"I can help you start over", he said. " But they regret it...they always regret it."

in #writing7 years ago

Her life was a mess. It seemed that every decision, no matter how small, had dire consequences. Arts degree at university? Failed every class. Making coffee at a local cafe? Managed to give two people food poisoning in the first hour, and dropped a hot tea all over the cafe's owner. Hell, even today's decision to wear this red top had led to a thirty minute screaming match with her now erstwhile boyfriend. She had retreated to her bedroom, sobbing and vowing to never leave the room again.

Nothing announced his arrival. She gradually became aware that she was alone no longer, and she stared bleakly though her tear-filled eyes at a face that would forever defy her ability to describe: simultaneously handsome, beautiful and terrifying; a skin tone that seemed to morph as she watched from the deepest African black to the stark Scandinavian white; hair that was at once every colour and no colour at all; eyes like a swirling galaxy, and blacker than the depths of the ocean. Normally an apparition such as this would be cause for alarm, but in her present state, barely a shiver rippled her spine.

He stared back at her, and an eternity seemed to pass her by in a second as those eyes bored into hers. Eventually, she spoke aloud.

"Who are you?"

His reply seemed to bypass the mundanity of her ears and manifest itself directly into her mind.

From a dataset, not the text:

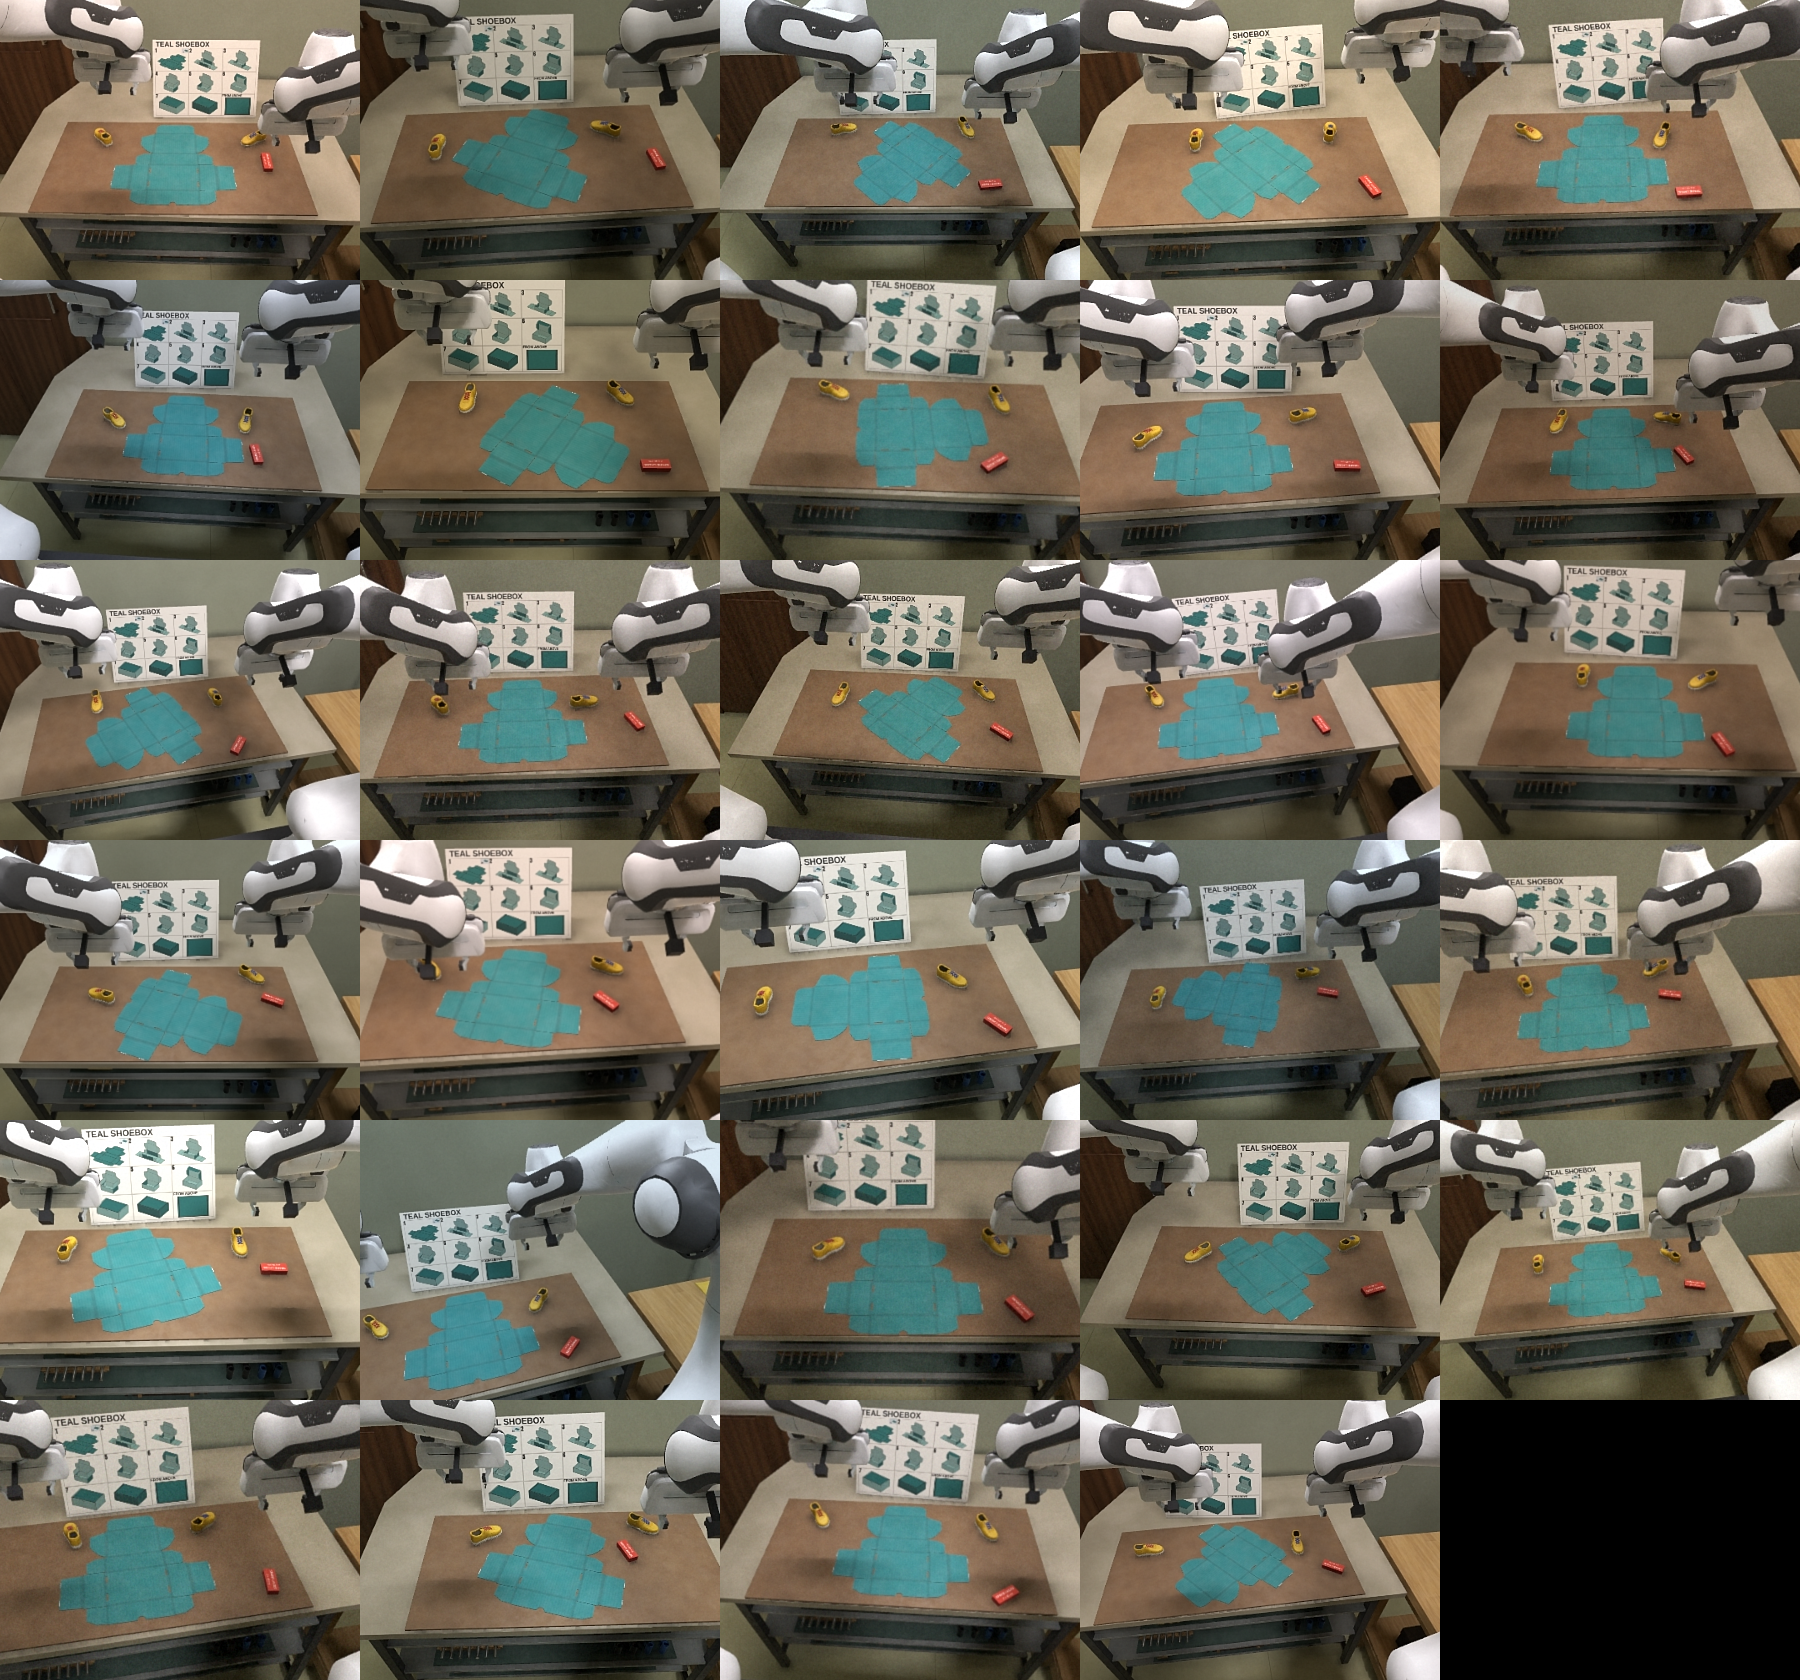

“I come to those in the greatest of need, to give a choice. I can help you move forward, or take you back to the beginning to start again.”

His words washed over her, taking a few seconds to sink in...or was it a few millennia? Gradually she came to an understanding.

"You can help me start over?"

“I can help you start over,” he confirmed. “But you'll regret it...they always regret it.”

Consequence no longer had any meaning to her. This was an opportunity to undo all the bad decisions she'd made. How could she regret any more than she already did?

"Take me back," she pleaded. "Nothing can be worse than this."

“As you wish,” his voice hissed in her mind, seeming, for the first time, to carry some sort of venomous quality. “But this decision cannot be undone. And I will not appear to you again. Farewell.”

She awoke with a feeling of dread that she couldn't place. She reached for her phone to call her mother, the one person she could always rely on. Her phone was unlocked and her fingers typing her mother's home number when she noticed it: a tattoo on her wrist that she certainly hadn't had before. She studied it more closely. It was her mother's name, as well as two years: the year of her mother's birth, and a year that had long since past; how long ago was that, 12 years? The dread increasing, she finished typing her mother's number. An unfamiliar voice answered midway through the fourth ring; a gruff, masculine voice that jarred against her eardrum where she expected her mother's soothing, ethnic lilt. She apologised for the misdial, and stumbled from her couch to the shelf that held her photo albums that she had so carefully scrapbooked over the years. She found the album that matched the second year on her wrist and rifled through the pages until she found what she'd been dreading: photos of a funeral of which she had no memory. Her mother's funeral, 13 years ago next month. A fresh sob built in her throat. She cursed that strange man, if even he was a man, for tempting her with this.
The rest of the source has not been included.